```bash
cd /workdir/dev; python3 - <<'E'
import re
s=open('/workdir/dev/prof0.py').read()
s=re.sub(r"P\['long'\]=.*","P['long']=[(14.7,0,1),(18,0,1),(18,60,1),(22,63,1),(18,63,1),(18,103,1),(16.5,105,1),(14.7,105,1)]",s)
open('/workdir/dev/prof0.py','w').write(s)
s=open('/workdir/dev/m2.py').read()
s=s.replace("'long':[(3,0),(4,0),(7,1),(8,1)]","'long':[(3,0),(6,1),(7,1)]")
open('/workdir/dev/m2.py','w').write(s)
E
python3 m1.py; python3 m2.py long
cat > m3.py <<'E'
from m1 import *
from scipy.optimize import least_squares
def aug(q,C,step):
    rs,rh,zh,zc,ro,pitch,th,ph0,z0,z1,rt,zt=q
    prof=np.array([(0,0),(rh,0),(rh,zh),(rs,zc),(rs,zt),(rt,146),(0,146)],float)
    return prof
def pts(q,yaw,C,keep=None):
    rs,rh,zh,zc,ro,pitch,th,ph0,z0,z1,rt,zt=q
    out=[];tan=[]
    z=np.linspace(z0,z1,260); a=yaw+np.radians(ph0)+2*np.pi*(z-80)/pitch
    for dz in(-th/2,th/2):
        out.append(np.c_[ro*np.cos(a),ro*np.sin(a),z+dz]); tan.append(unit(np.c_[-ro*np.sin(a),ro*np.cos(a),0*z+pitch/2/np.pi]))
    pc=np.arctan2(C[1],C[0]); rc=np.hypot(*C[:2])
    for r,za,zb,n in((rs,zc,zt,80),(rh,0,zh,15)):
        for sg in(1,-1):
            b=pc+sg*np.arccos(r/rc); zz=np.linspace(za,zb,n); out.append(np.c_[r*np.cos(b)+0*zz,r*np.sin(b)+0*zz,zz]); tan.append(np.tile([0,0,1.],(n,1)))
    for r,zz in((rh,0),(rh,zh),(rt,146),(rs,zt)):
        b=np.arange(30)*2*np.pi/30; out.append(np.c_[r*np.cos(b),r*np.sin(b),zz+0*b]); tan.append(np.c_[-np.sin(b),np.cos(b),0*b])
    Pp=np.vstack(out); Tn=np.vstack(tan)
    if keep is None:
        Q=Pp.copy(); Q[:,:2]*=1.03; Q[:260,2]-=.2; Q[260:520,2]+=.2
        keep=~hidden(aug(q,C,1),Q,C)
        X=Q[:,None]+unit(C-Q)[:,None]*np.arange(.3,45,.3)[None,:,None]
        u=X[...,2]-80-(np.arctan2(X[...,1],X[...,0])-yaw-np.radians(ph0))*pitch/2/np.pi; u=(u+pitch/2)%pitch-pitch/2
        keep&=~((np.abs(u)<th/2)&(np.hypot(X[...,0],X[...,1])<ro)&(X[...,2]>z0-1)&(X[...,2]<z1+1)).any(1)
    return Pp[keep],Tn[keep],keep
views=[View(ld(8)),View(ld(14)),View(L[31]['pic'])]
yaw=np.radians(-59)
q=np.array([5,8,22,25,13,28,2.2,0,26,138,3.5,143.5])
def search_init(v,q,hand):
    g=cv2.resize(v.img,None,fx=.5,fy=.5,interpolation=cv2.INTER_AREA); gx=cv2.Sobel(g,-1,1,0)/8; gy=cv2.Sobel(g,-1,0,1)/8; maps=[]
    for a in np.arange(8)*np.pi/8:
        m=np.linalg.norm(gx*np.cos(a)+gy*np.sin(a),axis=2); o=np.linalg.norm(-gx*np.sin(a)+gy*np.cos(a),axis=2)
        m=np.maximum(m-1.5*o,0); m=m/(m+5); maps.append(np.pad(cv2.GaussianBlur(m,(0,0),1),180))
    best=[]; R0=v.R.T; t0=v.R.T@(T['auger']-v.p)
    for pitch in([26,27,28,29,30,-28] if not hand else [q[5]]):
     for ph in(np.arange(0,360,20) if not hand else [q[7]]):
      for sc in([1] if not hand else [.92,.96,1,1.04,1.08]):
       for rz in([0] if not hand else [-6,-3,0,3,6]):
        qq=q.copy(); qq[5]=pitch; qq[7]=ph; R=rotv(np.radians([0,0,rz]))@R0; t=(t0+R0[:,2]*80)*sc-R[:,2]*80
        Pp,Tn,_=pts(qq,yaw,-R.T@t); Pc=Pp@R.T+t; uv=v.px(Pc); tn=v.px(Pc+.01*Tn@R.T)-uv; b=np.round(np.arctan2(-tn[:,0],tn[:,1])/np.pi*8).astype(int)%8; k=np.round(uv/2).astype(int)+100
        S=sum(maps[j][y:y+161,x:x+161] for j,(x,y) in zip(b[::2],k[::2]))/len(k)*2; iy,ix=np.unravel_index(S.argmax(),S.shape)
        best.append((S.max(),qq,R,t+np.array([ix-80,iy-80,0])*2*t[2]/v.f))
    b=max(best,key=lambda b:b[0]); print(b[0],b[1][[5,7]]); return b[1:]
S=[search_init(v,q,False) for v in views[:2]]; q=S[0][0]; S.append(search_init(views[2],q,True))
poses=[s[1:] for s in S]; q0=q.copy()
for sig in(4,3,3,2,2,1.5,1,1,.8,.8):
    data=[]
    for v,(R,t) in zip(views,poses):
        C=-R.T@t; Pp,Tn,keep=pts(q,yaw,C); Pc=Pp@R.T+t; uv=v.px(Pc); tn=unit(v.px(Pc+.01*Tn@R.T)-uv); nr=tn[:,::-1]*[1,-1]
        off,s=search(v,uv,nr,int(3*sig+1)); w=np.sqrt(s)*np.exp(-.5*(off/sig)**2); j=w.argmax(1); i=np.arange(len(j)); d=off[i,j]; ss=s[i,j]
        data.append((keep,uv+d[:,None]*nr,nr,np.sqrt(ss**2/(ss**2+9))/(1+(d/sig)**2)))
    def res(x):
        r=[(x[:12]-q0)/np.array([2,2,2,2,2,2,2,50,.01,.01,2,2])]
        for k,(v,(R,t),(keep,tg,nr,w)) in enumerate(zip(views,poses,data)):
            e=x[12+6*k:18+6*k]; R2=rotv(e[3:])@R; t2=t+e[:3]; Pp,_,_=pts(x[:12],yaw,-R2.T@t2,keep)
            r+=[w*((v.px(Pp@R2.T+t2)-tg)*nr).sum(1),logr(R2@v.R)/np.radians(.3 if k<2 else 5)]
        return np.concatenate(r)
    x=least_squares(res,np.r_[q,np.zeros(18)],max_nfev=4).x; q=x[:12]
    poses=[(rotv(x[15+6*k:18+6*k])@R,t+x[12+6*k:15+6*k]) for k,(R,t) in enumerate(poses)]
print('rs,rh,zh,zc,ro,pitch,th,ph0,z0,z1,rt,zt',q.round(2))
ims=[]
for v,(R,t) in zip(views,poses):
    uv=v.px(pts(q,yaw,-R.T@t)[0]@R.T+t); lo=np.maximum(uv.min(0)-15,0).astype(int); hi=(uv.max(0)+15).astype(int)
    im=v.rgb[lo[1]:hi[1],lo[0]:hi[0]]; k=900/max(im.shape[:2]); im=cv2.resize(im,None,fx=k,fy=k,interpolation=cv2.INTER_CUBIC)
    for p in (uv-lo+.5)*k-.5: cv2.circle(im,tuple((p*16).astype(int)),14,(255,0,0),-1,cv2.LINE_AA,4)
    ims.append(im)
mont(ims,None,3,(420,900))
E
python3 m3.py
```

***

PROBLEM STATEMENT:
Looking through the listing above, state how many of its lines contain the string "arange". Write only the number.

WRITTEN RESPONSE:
5